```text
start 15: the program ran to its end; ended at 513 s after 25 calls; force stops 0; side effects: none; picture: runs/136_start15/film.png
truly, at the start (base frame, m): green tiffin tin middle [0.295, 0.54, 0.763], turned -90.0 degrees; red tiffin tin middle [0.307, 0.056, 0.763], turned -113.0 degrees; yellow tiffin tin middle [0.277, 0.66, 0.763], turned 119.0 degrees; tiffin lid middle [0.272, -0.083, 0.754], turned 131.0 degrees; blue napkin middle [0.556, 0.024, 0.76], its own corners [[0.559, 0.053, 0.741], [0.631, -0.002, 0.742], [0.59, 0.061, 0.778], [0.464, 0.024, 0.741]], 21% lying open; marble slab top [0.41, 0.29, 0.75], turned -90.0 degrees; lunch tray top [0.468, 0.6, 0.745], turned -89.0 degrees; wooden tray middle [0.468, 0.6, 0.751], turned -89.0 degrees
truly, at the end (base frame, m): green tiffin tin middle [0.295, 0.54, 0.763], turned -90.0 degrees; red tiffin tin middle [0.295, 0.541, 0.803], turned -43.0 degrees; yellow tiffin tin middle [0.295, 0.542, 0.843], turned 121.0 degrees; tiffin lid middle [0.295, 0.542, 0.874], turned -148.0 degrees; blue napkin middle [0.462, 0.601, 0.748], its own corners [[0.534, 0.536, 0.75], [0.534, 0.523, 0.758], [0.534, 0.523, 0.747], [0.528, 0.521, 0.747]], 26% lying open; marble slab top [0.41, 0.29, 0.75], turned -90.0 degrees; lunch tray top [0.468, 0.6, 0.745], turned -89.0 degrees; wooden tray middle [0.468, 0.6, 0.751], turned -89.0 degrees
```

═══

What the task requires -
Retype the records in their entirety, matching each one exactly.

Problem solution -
```text
start 15: the program ran to its end; ended at 513 s after 25 calls; force stops 0; side effects: none; picture: runs/136_start15/film.png
truly, at the start (base frame, m): green tiffin tin middle [0.295, 0.54, 0.763], turned -90.0 degrees; red tiffin tin middle [0.307, 0.056, 0.763], turned -113.0 degrees; yellow tiffin tin middle [0.277, 0.66, 0.763], turned 119.0 degrees; tiffin lid middle [0.272, -0.083, 0.754], turned 131.0 degrees; blue napkin middle [0.556, 0.024, 0.76], its own corners [[0.559, 0.053, 0.741], [0.631, -0.002, 0.742], [0.59, 0.061, 0.778], [0.464, 0.024, 0.741]], 21% lying open; marble slab top [0.41, 0.29, 0.75], turned -90.0 degrees; lunch tray top [0.468, 0.6, 0.745], turned -89.0 degrees; wooden tray middle [0.468, 0.6, 0.751], turned -89.0 degrees
truly, at the end (base frame, m): green tiffin tin middle [0.295, 0.54, 0.763], turned -90.0 degrees; red tiffin tin middle [0.295, 0.541, 0.803], turned -43.0 degrees; yellow tiffin tin middle [0.295, 0.542, 0.843], turned 121.0 degrees; tiffin lid middle [0.295, 0.542, 0.874], turned -148.0 degrees; blue napkin middle [0.462, 0.601, 0.748], its own corners [[0.534, 0.536, 0.75], [0.534, 0.523, 0.758], [0.534, 0.523, 0.747], [0.528, 0.521, 0.747]], 26% lying open; marble slab top [0.41, 0.29, 0.75], turned -90.0 degrees; lunch tray top [0.468, 0.6, 0.745], turned -89.0 degrees; wooden tray middle [0.468, 0.6, 0.751], turned -89.0 degrees
```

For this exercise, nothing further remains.